BBC TV Europe
- Country: United Kingdom (for external consumption only)
- Broadcast area: Europe (except the United Kingdom)
- Headquarters: Headquarters (Europe): BBC TV Europe News Centre, BBC Television Centre, London, United Kingdom

Programming
- Language(s): English

Ownership
- Owner: BBC

History
- Launched: 4 June 1987; 37 years ago as BBC 1/2 Mix in Scandinavia 1 April 1989; 35 years ago as BBC TV Europe for the whole of Europe
- Closed: 11 March 1991; 34 years ago (Europe)
- Replaced by: BBC World Service Television Europe (11 March 1991 – 16 January 1995)

= BBC TV Europe =

BBC TV Europe was a BBC subscription-funded television service established in 1987, serving continental Europe, initially Scandinavia. It was available on satellite and cable.

The channel was branded as BBC 1/2 Mix when it launched on 4 June 1987, but was rebranded BBC TV Europe on 1 April 1989.

Initially, two regional telecommunications companies in Denmark, KTAS (Københavns Telefon A/S) and JTAS (Jydsk Telefon A/S) contacted the BBC with a view to retransmit both BBC1 and 2 on their cable networks in Denmark, offering the BBC payment to cover the costs of the satellite slots. The BBC's commercial division, BBC Enterprises, looked into the proposal but found it would be impossible to secure rights for this. This led the BBC to instead create a separate new channel for Denmark, known as BBC 1/2 Mix. This later expanded to Norway in late 1987 and Sweden in early 1988.

The channel broadcast a mix of the programmes shown on BBC1 and BBC2 in the United Kingdom, as well as the BBC's domestic BBC Six O'Clock News bulletin, together with the regional news service from London. BBC1 programming took priority: when a programme on BBC1 could not be shown on the channel for rights reasons, it was replaced with a programme shown on BBC2.

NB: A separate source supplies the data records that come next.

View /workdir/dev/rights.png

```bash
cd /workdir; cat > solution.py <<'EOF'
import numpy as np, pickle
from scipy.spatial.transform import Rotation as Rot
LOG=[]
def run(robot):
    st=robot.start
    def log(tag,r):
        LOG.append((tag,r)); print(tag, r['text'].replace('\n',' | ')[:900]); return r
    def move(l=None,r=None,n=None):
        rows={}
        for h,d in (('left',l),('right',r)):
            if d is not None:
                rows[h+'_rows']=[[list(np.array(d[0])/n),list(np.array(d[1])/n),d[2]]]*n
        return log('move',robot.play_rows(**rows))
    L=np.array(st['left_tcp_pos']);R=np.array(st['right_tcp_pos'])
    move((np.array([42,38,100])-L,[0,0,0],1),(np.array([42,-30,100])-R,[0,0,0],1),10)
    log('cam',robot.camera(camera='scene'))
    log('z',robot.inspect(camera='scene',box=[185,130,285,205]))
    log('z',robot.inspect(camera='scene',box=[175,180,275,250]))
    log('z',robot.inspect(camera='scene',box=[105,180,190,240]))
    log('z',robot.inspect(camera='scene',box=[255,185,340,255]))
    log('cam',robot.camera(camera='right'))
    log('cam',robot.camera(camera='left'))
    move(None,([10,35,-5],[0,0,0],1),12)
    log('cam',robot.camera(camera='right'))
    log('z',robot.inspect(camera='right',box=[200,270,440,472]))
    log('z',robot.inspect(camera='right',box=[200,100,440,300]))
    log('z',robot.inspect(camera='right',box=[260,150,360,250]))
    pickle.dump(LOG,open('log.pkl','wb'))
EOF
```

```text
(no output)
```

The channel made its formal launch in Portugal at the facilities of the British Council in Lisbon on 20 April 1989. The channel's schedule averaged seventeen hours a day, from 7am to midnight. Piracy was a recurring issue, as such the BBC had to hire sales agents by country for the sale of authorised BBC TV Europe decoders and subscriptions.

The channel was managed and operated by the BBC, but jointly marketed by the two Danish telecommunications companies. However, they were not able to make a profit from the channel, and sold their interest in it to the BBC, which renamed it BBC TV Europe and took full control of its operations and commercialisation, making it available to the whole of Western and Northern Europe (excluding the UK), and also making it officially available for individual viewers who wished to receive it directly via satellite by means of subscription. In 1990, a second service for non-UK viewers entitled "Enterprise Channel" was launched to complement the main BBC TV Europe service, but by the end of that year it had been folded back into the existing network.

The channel also carried the English team's matches in the 1990 FIFA World Cup.

On 11 March 1991 the channel was replaced by BBC World Service Television.